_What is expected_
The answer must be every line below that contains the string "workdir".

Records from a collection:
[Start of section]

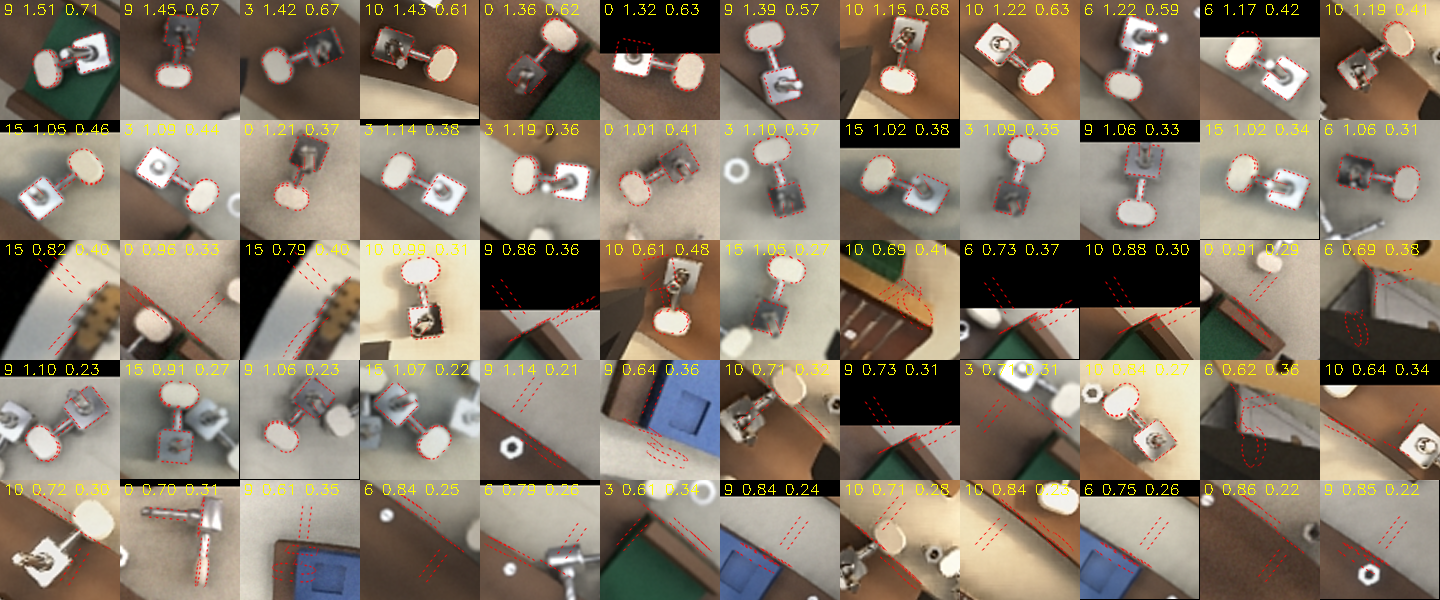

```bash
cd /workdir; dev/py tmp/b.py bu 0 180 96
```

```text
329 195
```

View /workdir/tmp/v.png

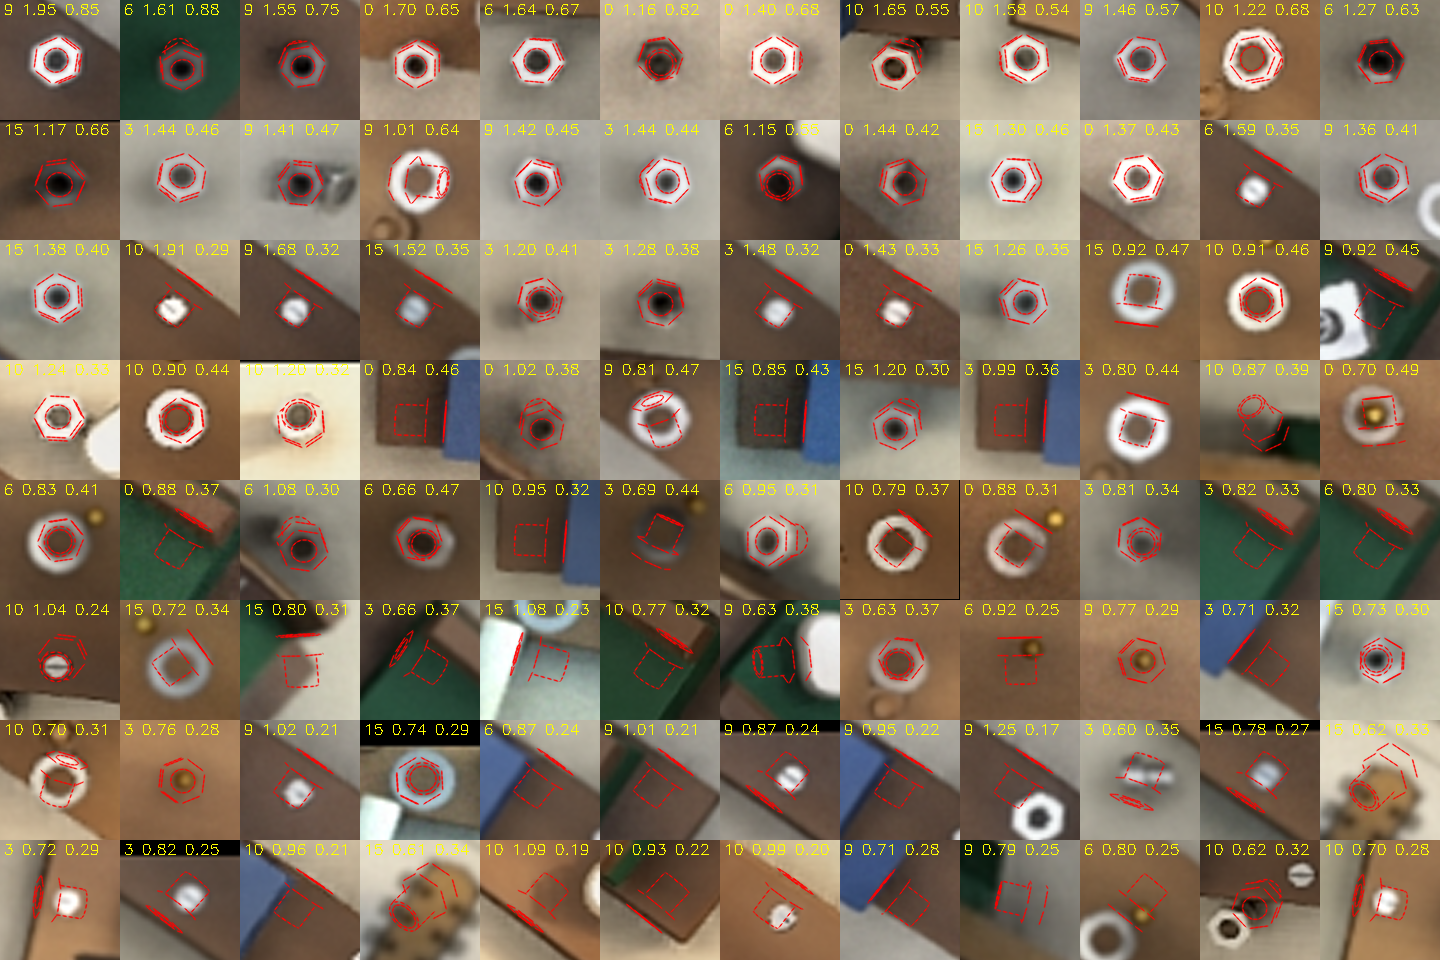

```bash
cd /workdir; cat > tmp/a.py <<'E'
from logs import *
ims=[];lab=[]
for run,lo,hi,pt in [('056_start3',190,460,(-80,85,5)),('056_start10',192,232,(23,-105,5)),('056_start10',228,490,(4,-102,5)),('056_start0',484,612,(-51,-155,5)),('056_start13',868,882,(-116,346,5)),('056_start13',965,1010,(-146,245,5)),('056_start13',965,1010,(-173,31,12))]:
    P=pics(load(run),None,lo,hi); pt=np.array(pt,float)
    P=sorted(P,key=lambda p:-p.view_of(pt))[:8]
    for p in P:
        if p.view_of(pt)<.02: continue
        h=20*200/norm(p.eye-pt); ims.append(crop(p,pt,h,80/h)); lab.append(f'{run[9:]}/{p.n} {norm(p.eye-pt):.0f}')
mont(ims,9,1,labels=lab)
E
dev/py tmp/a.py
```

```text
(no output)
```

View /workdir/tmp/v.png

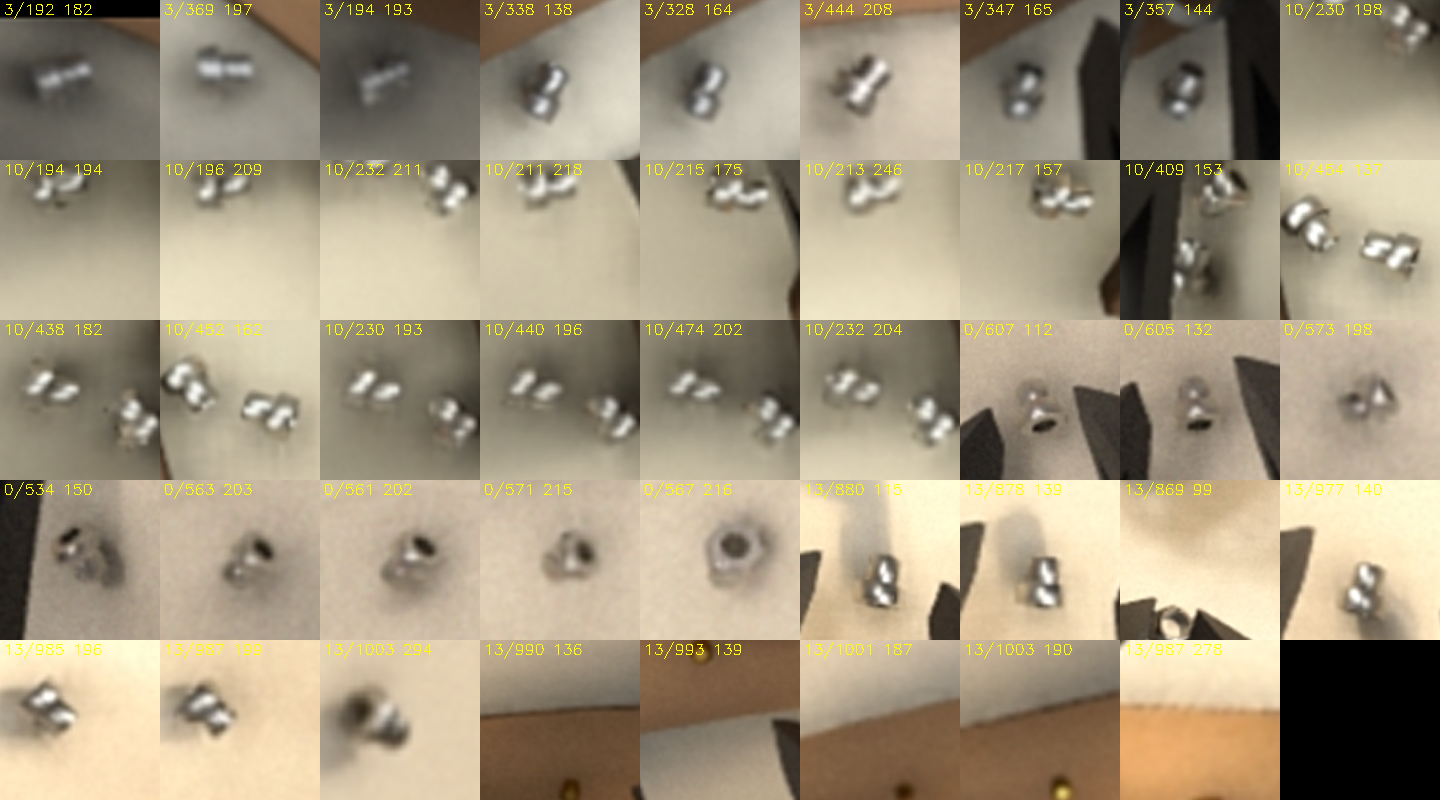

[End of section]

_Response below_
cd /workdir; dev/py tmp/b.py bu 0 180 96
View /workdir/tmp/v.png
cd /workdir; cat > tmp/a.py <<'E'
View /workdir/tmp/v.png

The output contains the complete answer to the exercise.